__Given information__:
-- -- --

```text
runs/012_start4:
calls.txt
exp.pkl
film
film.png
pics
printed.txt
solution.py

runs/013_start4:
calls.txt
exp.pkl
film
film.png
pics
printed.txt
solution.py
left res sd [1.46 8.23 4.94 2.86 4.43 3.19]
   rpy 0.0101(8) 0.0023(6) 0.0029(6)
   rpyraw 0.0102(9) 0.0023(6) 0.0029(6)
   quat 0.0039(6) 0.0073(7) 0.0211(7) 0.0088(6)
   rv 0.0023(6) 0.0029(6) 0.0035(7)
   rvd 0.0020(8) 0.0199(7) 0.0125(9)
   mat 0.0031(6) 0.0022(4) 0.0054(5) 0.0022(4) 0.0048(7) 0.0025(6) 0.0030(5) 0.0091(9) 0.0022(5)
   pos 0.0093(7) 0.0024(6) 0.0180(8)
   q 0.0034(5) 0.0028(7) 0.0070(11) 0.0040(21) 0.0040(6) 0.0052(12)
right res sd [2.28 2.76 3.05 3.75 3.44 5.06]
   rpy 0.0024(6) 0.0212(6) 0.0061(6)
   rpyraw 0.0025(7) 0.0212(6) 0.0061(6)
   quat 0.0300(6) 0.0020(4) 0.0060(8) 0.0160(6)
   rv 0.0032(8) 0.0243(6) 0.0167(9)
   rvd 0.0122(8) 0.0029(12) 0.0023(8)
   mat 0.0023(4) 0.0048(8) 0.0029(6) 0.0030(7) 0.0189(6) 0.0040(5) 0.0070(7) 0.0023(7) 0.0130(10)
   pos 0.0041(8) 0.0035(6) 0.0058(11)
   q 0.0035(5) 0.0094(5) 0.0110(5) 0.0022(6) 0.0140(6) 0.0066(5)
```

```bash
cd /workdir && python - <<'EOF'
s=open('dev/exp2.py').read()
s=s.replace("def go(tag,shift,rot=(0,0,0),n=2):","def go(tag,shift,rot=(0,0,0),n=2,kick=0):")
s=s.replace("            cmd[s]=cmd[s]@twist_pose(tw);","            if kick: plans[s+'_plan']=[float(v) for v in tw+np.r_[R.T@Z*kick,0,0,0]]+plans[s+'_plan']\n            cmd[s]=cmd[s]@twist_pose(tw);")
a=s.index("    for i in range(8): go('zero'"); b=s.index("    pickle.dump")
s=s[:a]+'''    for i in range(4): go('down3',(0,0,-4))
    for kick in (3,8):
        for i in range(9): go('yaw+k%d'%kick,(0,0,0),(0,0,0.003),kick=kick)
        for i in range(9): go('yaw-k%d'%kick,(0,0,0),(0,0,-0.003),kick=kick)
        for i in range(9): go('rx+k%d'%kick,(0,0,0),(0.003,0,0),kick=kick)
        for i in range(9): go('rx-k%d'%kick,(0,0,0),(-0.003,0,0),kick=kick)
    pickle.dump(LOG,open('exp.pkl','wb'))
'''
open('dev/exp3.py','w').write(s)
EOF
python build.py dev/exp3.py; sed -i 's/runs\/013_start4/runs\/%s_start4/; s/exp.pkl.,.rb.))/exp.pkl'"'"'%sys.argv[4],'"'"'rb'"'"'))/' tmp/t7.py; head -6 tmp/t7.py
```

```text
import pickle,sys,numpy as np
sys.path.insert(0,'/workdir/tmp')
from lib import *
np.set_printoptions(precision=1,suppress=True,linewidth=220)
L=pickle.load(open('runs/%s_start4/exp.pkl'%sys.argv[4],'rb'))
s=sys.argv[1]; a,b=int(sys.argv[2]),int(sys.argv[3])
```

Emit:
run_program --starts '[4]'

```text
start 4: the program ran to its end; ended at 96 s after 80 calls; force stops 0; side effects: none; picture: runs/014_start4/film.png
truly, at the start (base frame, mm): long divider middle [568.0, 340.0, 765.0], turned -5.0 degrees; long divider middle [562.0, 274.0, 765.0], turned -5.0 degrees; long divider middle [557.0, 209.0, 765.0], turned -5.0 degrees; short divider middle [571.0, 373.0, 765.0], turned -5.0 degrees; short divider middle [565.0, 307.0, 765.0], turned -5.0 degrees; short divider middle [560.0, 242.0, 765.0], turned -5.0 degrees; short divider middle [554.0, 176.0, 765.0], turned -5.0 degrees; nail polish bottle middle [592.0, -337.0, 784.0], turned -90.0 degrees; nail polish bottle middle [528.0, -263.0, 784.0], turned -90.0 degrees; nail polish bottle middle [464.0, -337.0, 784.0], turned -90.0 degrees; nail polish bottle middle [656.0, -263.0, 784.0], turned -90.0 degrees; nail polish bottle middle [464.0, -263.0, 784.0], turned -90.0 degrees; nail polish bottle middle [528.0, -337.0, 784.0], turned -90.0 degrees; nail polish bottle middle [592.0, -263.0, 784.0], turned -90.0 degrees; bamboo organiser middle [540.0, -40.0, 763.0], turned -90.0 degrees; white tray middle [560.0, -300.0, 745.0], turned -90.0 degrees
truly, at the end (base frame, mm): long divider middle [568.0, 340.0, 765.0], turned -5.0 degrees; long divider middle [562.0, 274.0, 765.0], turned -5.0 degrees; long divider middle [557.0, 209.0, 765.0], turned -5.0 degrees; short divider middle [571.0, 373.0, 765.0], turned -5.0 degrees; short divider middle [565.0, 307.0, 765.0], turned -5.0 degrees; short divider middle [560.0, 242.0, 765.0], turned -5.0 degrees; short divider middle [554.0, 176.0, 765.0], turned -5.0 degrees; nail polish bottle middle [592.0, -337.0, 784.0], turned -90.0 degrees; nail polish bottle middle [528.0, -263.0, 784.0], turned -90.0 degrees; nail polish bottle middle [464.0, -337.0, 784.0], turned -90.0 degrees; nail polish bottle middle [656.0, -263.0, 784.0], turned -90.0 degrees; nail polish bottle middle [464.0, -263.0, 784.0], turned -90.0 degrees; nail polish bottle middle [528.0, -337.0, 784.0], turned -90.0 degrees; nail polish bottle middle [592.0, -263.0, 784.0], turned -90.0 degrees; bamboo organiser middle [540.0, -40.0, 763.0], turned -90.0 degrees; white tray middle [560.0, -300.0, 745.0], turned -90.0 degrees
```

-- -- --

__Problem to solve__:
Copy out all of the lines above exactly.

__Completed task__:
```text
runs/012_start4:
calls.txt
exp.pkl
film
film.png
pics
printed.txt
solution.py

runs/013_start4:
calls.txt
exp.pkl
film
film.png
pics
printed.txt
solution.py
left res sd [1.46 8.23 4.94 2.86 4.43 3.19]
   rpy 0.0101(8) 0.0023(6) 0.0029(6)
   rpyraw 0.0102(9) 0.0023(6) 0.0029(6)
   quat 0.0039(6) 0.0073(7) 0.0211(7) 0.0088(6)
   rv 0.0023(6) 0.0029(6) 0.0035(7)
   rvd 0.0020(8) 0.0199(7) 0.0125(9)
   mat 0.0031(6) 0.0022(4) 0.0054(5) 0.0022(4) 0.0048(7) 0.0025(6) 0.0030(5) 0.0091(9) 0.0022(5)
   pos 0.0093(7) 0.0024(6) 0.0180(8)
   q 0.0034(5) 0.0028(7) 0.0070(11) 0.0040(21) 0.0040(6) 0.0052(12)
right res sd [2.28 2.76 3.05 3.75 3.44 5.06]
   rpy 0.0024(6) 0.0212(6) 0.0061(6)
   rpyraw 0.0025(7) 0.0212(6) 0.0061(6)
   quat 0.0300(6) 0.0020(4) 0.0060(8) 0.0160(6)
   rv 0.0032(8) 0.0243(6) 0.0167(9)
   rvd 0.0122(8) 0.0029(12) 0.0023(8)
   mat 0.0023(4) 0.0048(8) 0.0029(6) 0.0030(7) 0.0189(6) 0.0040(5) 0.0070(7) 0.0023(7) 0.0130(10)
   pos 0.0041(8) 0.0035(6) 0.0058(11)
   q 0.0035(5) 0.0094(5) 0.0110(5) 0.0022(6) 0.0140(6) 0.0066(5)
```

```bash
cd /workdir && python - <<'EOF'
s=open('dev/exp2.py').read()
s=s.replace("def go(tag,shift,rot=(0,0,0),n=2):","def go(tag,shift,rot=(0,0,0),n=2,kick=0):")
s=s.replace("            cmd[s]=cmd[s]@twist_pose(tw);","            if kick: plans[s+'_plan']=[float(v) for v in tw+np.r_[R.T@Z*kick,0,0,0]]+plans[s+'_plan']\n            cmd[s]=cmd[s]@twist_pose(tw);")
a=s.index("    for i in range(8): go('zero'"); b=s.index("    pickle.dump")
s=s[:a]+'''    for i in range(4): go('down3',(0,0,-4))
    for kick in (3,8):
        for i in range(9): go('yaw+k%d'%kick,(0,0,0),(0,0,0.003),kick=kick)
        for i in range(9): go('yaw-k%d'%kick,(0,0,0),(0,0,-0.003),kick=kick)
        for i in range(9): go('rx+k%d'%kick,(0,0,0),(0.003,0,0),kick=kick)
        for i in range(9): go('rx-k%d'%kick,(0,0,0),(-0.003,0,0),kick=kick)
    pickle.dump(LOG,open('exp.pkl','wb'))
'''
open('dev/exp3.py','w').write(s)
EOF
python build.py dev/exp3.py; sed -i 's/runs\/013_start4/runs\/%s_start4/; s/exp.pkl.,.rb.))/exp.pkl'"'"'%sys.argv[4],'"'"'rb'"'"'))/' tmp/t7.py; head -6 tmp/t7.py
```

```text
import pickle,sys,numpy as np
sys.path.insert(0,'/workdir/tmp')
from lib import *
np.set_printoptions(precision=1,suppress=True,linewidth=220)
L=pickle.load(open('runs/%s_start4/exp.pkl'%sys.argv[4],'rb'))
s=sys.argv[1]; a,b=int(sys.argv[2]),int(sys.argv[3])
```

Emit:
run_program --starts '[4]'

```text
start 4: the program ran to its end; ended at 96 s after 80 calls; force stops 0; side effects: none; picture: runs/014_start4/film.png
truly, at the start (base frame, mm): long divider middle [568.0, 340.0, 765.0], turned -5.0 degrees; long divider middle [562.0, 274.0, 765.0], turned -5.0 degrees; long divider middle [557.0, 209.0, 765.0], turned -5.0 degrees; short divider middle [571.0, 373.0, 765.0], turned -5.0 degrees; short divider middle [565.0, 307.0, 765.0], turned -5.0 degrees; short divider middle [560.0, 242.0, 765.0], turned -5.0 degrees; short divider middle [554.0, 176.0, 765.0], turned -5.0 degrees; nail polish bottle middle [592.0, -337.0, 784.0], turned -90.0 degrees; nail polish bottle middle [528.0, -263.0, 784.0], turned -90.0 degrees; nail polish bottle middle [464.0, -337.0, 784.0], turned -90.0 degrees; nail polish bottle middle [656.0, -263.0, 784.0], turned -90.0 degrees; nail polish bottle middle [464.0, -263.0, 784.0], turned -90.0 degrees; nail polish bottle middle [528.0, -337.0, 784.0], turned -90.0 degrees; nail polish bottle middle [592.0, -263.0, 784.0], turned -90.0 degrees; bamboo organiser middle [540.0, -40.0, 763.0], turned -90.0 degrees; white tray middle [560.0, -300.0, 745.0], turned -90.0 degrees
truly, at the end (base frame, mm): long divider middle [568.0, 340.0, 765.0], turned -5.0 degrees; long divider middle [562.0, 274.0, 765.0], turned -5.0 degrees; long divider middle [557.0, 209.0, 765.0], turned -5.0 degrees; short divider middle [571.0, 373.0, 765.0], turned -5.0 degrees; short divider middle [565.0, 307.0, 765.0], turned -5.0 degrees; short divider middle [560.0, 242.0, 765.0], turned -5.0 degrees; short divider middle [554.0, 176.0, 765.0], turned -5.0 degrees; nail polish bottle middle [592.0, -337.0, 784.0], turned -90.0 degrees; nail polish bottle middle [528.0, -263.0, 784.0], turned -90.0 degrees; nail polish bottle middle [464.0, -337.0, 784.0], turned -90.0 degrees; nail polish bottle middle [656.0, -263.0, 784.0], turned -90.0 degrees; nail polish bottle middle [464.0, -263.0, 784.0], turned -90.0 degrees; nail polish bottle middle [528.0, -337.0, 784.0], turned -90.0 degrees; nail polish bottle middle [592.0, -263.0, 784.0], turned -90.0 degrees; bamboo organiser middle [540.0, -40.0, 763.0], turned -90.0 degrees; white tray middle [560.0, -300.0, 745.0], turned -90.0 degrees
```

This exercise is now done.